Laverge et al. [1] examined the trade-off between reducing ventilation load through heat recovery and increasing system pressure drop and air conveying fan power. In warmer climates, the effect of heat recovery is small, such that the heat recovery effect cannot be obtained without a small air transportation power. Therefore, the author suggests that the ventilation system be selected on the basis of the initial and maintenance costs. HRVs, which are advantageous in cold climates, also need to be more energy efficient in terms of primary energy consumption and carbon dioxide (CO2) emissions. To achieve this ideal setup, a system with much lower air conveying fan power and a lower pressure drop is required.

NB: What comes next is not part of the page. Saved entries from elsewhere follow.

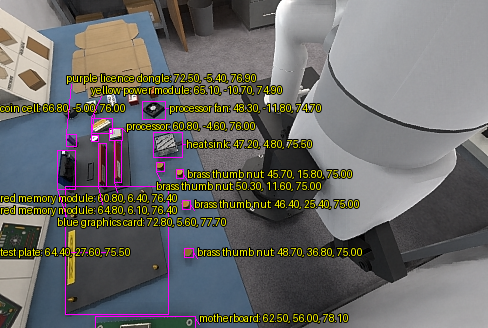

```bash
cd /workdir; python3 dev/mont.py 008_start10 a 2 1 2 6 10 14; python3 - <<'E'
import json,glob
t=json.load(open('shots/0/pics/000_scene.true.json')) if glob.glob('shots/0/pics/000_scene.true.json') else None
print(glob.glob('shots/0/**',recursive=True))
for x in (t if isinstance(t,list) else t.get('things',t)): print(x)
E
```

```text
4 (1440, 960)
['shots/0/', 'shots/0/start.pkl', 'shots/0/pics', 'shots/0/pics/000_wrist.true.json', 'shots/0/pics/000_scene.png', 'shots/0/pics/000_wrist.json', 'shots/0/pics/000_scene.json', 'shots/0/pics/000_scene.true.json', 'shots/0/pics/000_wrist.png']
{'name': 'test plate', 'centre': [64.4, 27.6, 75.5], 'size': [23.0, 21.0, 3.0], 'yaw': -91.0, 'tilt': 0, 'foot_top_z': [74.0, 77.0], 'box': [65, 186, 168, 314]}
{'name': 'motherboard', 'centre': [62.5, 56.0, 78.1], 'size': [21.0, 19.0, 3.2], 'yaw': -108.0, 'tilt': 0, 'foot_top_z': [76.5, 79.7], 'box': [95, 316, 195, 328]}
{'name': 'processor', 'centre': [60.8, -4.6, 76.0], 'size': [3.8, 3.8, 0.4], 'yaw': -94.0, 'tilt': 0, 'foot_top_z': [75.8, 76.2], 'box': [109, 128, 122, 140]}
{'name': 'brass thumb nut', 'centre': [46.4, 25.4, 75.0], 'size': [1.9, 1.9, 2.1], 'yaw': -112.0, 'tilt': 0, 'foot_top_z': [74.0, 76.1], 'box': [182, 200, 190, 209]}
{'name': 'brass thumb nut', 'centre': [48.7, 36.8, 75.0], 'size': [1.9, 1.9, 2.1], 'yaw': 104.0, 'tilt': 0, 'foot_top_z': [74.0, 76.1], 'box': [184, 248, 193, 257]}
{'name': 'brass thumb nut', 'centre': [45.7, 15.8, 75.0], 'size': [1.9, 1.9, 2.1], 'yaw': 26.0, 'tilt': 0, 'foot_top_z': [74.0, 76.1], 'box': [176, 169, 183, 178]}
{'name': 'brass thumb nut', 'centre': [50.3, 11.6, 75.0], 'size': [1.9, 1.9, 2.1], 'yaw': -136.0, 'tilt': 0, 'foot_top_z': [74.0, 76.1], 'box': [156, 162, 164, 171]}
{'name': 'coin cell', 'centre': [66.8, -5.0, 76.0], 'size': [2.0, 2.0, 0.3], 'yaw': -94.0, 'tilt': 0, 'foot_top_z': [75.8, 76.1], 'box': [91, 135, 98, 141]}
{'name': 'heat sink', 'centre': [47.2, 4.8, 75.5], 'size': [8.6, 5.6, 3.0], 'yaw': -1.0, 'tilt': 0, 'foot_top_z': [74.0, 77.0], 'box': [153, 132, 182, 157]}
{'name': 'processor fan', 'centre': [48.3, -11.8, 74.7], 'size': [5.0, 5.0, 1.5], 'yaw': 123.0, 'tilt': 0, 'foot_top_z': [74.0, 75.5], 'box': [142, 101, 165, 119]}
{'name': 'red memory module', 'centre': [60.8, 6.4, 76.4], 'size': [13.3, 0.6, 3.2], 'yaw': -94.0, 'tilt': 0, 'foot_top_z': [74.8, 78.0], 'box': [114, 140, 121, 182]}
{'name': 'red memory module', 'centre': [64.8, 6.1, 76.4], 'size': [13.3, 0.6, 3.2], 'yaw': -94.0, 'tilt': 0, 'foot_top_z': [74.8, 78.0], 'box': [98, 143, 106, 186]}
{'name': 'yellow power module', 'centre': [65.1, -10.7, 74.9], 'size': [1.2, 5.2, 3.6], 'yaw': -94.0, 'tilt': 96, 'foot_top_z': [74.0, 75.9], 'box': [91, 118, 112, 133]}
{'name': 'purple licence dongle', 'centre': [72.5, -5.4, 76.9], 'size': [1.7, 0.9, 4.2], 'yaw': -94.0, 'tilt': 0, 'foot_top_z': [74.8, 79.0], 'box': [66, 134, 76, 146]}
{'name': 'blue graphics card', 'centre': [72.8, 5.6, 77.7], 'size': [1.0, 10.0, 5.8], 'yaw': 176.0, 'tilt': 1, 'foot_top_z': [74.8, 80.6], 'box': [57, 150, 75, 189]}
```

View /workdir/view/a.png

Dodooa et al. [2] evaluated the relationship between the energy reduction of heating loads due to HRV and the power consumption of air conveying fans in the case of district heating systems. In terms of buildings with these systems, the impact of energy savings due to the efficiency of the heat supply system was larger, and the percentage reduction in heating energy due to HRV was smaller. In addition, the impact of the airtightness and air conveying fan power of buildings was greater than the reduction in heating energy consumption due to HRV. Thus, scholars have pointed out that HRV is unsuitable for buildings with low levels of airtightness.
Furthermore Wu et al. [3] investigated the trade-off between heating energy reduction and air conveying fan power by HRV in an annual simulation in an office building. The calculations were performed using TRNSYS. Occasionally, the air conveying fan power exceeds heat recovery due to outdoor air conditions, in which case HRV does not function in an energy efficient manner during these times. Therefore, the authors demonstrate the optimization of periods of heat recovery operation that require air conveying fan power as energy-saving periods, which maximizes the energy-saving effect of HRV.
Similarly, El Fouiha et al. [4] scrutinized the HRV trade-off in terms of by the day. In the case of office buildings, HRVs were found to be disadvantageous due to the shorter daytime hours of use and reduced heating load due to solar radiation. In the case of residential buildings, HRV is more energy efficient than MEV, but demand controlled ventilation with humidity control (HCV) is more advantageous in warmer climate zones below Heating Degree-Day (HDD) 1800. Scholars have reported that HCV is also advantageous when HRV has a high efficiency and low specific fan power (SFP), and that HRV does not necessarily save energy. As previously mentioned, evaluating the air conveying fan power for HRV is important.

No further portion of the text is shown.